Some days, I’m pretty cool. I am confident, unshakable. My shit is together. Then, there are the other kind of days. Take today, for example.
It started out okay. Then, I got out of bed. Back spasms seized me from every direction. I couldn’t stand. I couldn’t sit. And I had to pee. Badly. Do you know how difficult it is to aim for the toilet while contorted into a semi-pretzel shape? I don’t recommend it. Did I mention that we’re camping and the bathroom is 24 inches wide? Good times.
Old age – 1
Babs – 0
I drank 2 liters of coffee and swallowed a handful of Ibuprofen, then it was time to get dressed. Knowing we would eventually be heading to the pool, I decided to save the time and trouble of dressing twice. Gingerly, I put on my bathing suit. I can only compare the experience to that of making sausage. Thank God for the miracle of Lycra. I stuffed everything in it’s appropriate place (or as close as humanly possible) and exhaled.

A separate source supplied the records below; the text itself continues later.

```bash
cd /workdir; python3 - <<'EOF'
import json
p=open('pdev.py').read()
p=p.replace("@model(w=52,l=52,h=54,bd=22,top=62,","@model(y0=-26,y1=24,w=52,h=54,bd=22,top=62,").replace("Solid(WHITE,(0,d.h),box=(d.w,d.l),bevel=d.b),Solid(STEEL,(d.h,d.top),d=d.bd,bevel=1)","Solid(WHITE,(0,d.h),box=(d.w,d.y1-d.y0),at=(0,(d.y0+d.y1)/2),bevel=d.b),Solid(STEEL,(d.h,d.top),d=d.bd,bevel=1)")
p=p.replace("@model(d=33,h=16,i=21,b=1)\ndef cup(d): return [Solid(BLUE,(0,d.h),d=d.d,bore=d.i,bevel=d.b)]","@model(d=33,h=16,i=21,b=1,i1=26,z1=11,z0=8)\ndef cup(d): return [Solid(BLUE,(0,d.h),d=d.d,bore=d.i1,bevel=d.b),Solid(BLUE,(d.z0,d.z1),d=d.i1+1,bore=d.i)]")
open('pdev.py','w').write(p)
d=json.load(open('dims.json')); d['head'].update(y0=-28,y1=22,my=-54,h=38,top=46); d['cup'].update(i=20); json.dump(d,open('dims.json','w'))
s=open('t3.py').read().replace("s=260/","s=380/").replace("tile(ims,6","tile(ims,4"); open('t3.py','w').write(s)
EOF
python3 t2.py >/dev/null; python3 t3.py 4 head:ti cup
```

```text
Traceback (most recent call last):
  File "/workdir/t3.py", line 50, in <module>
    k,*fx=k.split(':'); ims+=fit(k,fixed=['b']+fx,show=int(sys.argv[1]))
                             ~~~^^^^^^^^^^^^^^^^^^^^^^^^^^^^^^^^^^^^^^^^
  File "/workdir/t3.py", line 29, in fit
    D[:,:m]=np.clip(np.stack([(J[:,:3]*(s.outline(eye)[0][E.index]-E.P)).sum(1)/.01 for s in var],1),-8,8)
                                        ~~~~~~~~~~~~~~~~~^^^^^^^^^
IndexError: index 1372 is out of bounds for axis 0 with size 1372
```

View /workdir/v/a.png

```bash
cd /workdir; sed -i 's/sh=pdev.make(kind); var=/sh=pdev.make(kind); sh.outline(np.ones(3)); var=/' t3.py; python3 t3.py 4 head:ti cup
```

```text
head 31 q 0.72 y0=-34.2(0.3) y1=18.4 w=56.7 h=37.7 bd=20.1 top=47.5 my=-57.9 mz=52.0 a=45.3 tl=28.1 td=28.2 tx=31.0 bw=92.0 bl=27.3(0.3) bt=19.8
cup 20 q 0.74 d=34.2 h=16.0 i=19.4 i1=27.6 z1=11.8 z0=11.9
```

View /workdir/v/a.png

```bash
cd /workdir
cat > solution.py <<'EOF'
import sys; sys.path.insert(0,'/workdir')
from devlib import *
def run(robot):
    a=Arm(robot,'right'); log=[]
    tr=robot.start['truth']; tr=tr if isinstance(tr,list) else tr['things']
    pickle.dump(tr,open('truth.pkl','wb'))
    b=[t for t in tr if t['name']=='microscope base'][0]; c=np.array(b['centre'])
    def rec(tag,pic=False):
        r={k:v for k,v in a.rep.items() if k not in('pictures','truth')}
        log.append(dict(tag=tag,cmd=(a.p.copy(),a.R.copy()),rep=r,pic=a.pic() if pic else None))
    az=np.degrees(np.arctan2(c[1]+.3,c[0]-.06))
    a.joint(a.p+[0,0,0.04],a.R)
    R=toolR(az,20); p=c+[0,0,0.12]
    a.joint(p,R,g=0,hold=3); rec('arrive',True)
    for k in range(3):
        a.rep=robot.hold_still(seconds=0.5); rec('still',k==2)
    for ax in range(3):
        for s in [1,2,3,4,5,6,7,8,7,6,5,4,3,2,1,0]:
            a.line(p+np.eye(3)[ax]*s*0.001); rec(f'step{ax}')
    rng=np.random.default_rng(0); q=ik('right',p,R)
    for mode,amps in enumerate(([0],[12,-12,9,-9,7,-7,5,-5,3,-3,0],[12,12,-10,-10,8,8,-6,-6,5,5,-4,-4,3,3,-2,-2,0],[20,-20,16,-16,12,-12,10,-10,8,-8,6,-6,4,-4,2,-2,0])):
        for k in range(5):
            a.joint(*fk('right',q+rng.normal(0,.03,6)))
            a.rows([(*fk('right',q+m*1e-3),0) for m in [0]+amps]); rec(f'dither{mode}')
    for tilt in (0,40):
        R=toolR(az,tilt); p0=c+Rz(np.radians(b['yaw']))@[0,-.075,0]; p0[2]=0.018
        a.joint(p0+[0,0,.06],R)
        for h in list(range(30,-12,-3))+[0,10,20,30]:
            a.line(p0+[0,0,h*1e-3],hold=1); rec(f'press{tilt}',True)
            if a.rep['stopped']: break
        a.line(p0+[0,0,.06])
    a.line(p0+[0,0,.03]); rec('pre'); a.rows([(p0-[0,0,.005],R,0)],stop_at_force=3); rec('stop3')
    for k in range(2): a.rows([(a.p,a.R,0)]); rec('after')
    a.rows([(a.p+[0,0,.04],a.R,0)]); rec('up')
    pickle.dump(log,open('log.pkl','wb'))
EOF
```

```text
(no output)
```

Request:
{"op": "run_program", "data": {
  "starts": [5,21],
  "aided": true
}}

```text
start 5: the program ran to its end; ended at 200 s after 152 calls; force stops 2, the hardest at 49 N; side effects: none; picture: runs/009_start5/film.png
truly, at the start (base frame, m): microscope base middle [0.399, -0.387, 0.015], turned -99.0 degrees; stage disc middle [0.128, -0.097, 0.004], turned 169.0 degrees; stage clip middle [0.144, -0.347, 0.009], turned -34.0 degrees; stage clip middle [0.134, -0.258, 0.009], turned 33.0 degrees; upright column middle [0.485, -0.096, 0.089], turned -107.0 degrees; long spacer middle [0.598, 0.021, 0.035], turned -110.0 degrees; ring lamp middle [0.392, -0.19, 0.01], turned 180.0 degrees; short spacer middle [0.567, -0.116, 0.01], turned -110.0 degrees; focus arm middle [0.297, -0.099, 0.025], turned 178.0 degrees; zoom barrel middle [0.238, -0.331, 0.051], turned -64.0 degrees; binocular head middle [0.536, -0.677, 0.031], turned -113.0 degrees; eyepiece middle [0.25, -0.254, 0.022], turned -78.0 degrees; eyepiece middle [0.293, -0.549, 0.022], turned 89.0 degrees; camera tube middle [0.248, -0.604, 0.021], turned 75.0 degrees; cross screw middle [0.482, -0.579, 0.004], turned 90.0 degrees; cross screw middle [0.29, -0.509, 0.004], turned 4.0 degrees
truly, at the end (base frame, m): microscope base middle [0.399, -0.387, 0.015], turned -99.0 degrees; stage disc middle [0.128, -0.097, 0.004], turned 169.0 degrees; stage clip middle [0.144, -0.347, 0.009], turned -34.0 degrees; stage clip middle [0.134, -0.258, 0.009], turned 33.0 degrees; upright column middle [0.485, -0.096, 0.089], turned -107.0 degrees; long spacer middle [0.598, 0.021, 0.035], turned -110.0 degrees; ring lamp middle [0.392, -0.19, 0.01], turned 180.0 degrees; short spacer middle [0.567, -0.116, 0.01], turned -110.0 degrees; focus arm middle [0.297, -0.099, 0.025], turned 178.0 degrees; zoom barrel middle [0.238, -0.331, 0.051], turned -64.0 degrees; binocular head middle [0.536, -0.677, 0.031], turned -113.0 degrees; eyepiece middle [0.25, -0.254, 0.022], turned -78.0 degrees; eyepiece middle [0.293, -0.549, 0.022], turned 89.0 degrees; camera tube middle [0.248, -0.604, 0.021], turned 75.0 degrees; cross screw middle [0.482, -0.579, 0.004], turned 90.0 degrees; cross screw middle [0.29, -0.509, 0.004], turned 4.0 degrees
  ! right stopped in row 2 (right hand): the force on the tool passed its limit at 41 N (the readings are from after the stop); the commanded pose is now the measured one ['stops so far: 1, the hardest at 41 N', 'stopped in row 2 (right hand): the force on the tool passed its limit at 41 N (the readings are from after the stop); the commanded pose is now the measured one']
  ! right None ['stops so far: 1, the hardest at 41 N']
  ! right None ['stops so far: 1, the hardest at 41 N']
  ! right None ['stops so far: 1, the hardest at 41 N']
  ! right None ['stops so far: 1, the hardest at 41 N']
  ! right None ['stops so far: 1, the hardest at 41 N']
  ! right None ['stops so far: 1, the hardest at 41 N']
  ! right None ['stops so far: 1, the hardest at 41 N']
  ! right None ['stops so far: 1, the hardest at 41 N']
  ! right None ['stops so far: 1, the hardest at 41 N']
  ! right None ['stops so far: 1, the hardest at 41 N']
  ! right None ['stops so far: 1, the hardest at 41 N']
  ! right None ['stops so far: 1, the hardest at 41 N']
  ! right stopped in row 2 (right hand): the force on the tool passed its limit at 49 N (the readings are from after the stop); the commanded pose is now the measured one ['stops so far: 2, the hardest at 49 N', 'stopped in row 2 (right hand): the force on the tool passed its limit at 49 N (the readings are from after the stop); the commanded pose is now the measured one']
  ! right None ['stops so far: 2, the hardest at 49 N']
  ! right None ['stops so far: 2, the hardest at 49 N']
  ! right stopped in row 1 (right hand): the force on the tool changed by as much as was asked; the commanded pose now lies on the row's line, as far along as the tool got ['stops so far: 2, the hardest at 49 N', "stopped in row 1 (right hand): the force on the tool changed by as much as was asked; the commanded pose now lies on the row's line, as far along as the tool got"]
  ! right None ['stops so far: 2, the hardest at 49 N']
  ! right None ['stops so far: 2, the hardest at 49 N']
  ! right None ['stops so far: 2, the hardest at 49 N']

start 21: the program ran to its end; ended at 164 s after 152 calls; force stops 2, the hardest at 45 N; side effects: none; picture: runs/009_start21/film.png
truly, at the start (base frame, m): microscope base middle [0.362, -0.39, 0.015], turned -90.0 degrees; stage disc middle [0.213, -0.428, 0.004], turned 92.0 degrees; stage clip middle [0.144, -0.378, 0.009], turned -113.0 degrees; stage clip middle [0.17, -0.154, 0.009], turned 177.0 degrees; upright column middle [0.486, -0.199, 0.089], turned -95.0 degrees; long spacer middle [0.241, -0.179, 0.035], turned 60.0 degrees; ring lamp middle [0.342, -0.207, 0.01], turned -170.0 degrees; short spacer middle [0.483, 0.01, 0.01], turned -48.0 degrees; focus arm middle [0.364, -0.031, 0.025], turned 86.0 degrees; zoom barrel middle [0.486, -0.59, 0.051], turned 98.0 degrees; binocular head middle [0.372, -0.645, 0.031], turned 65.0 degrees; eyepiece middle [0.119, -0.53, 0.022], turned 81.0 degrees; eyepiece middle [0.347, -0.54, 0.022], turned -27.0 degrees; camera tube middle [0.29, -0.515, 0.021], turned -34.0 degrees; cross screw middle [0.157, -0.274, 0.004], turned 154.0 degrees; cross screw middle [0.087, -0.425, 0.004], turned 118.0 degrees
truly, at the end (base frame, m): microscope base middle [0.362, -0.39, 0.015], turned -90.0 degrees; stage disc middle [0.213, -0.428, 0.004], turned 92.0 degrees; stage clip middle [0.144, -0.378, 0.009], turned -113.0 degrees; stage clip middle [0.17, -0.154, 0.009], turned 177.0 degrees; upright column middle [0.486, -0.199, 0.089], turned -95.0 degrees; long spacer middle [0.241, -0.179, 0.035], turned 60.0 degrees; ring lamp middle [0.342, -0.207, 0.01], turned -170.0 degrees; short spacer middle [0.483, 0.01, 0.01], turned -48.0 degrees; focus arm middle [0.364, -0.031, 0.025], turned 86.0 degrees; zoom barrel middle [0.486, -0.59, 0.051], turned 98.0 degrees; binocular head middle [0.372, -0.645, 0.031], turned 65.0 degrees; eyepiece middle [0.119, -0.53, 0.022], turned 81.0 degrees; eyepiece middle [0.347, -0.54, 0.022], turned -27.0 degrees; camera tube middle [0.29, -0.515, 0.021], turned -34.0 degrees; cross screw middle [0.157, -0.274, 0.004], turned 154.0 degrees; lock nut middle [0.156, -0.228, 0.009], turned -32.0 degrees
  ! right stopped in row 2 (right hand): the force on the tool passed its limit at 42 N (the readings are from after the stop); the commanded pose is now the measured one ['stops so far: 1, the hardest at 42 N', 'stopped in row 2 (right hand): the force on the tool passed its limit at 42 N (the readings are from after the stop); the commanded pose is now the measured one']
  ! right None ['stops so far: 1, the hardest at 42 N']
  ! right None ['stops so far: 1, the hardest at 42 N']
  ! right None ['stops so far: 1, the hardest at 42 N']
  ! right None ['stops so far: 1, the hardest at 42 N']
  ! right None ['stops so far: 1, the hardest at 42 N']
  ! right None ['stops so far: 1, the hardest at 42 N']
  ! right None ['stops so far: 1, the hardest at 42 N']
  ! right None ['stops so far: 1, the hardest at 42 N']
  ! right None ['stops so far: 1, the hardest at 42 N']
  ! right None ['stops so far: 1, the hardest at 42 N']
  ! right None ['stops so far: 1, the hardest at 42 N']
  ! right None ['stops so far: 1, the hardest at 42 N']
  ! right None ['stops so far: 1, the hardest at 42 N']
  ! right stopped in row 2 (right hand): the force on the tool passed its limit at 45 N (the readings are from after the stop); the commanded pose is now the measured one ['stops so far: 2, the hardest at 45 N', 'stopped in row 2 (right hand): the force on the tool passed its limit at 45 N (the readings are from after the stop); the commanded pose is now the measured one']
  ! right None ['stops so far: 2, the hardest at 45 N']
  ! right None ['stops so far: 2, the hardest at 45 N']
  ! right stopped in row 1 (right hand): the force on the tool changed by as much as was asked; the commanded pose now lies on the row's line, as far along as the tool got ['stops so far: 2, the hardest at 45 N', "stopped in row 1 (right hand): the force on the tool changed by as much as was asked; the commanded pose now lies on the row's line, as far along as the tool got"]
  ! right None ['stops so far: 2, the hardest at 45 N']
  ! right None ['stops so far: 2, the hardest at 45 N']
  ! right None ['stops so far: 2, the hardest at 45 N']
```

Then, I caught an accidental glimpse in the mirror. The horror! I squeezed my eyes shut, fighting off a wave of suicidal thoughts. I grabbed my cover-up. And hung it over the damned mirror.
Cellulite – 2
Babs – 0
At the pool, I set up my chair in the shade, determined to avoid any further attention. I cautiously lowered my butt into the chair, praying my back would not spasm until I was securely in position. No sooner had I gotten comfy, when a bumble bee the size of the Hindenburg decided to use me for target practice. I flailed about like a human windmill while a precious little girl wearing swimmies pointed at me and shrieked, “It’s on your back!” So much for garnering no attention. Or preventing back spasms. I resumed the pretzel position, poolside.
Mother Nature – 3
Babs – 0
Once I had recovered from the bombardiering bee, I decided to take a swim and cool off. Hoping the buoyancy would relieve the back pain, I inched into the frigid water. (I swear I saw ice in the deep end). It actually felt pretty good. I swam a bit and warmed up. I even frolicked with the grandkid. That is, until he decided we were playing a game in which I was assigned the role of the Beluga whale. Gently, I offered him the important advice that women generally do not appreciate being called whales – Particularly when they are wearing a bathing suit.
Grandkid – 4
Babs’ self confidence – 0
Finally, the kid is in bed. I’m sitting by the campfire with a glass of wine. Just me and what I’d guess to be about 16,000 gypsy moths. Their fuzzy little brown wings beat at my ears, flutter in my armpits, get caught in my hair. Eventually, they drive me inside the camper, where I read and drink my wine in peace. From my bed, I unzip the canvas and look up at a star filled sky while I think about what we’ll do tomorrow. The perfect ending to an imperfect day.
Some days you win, some days…. I am grateful for my sense of humor!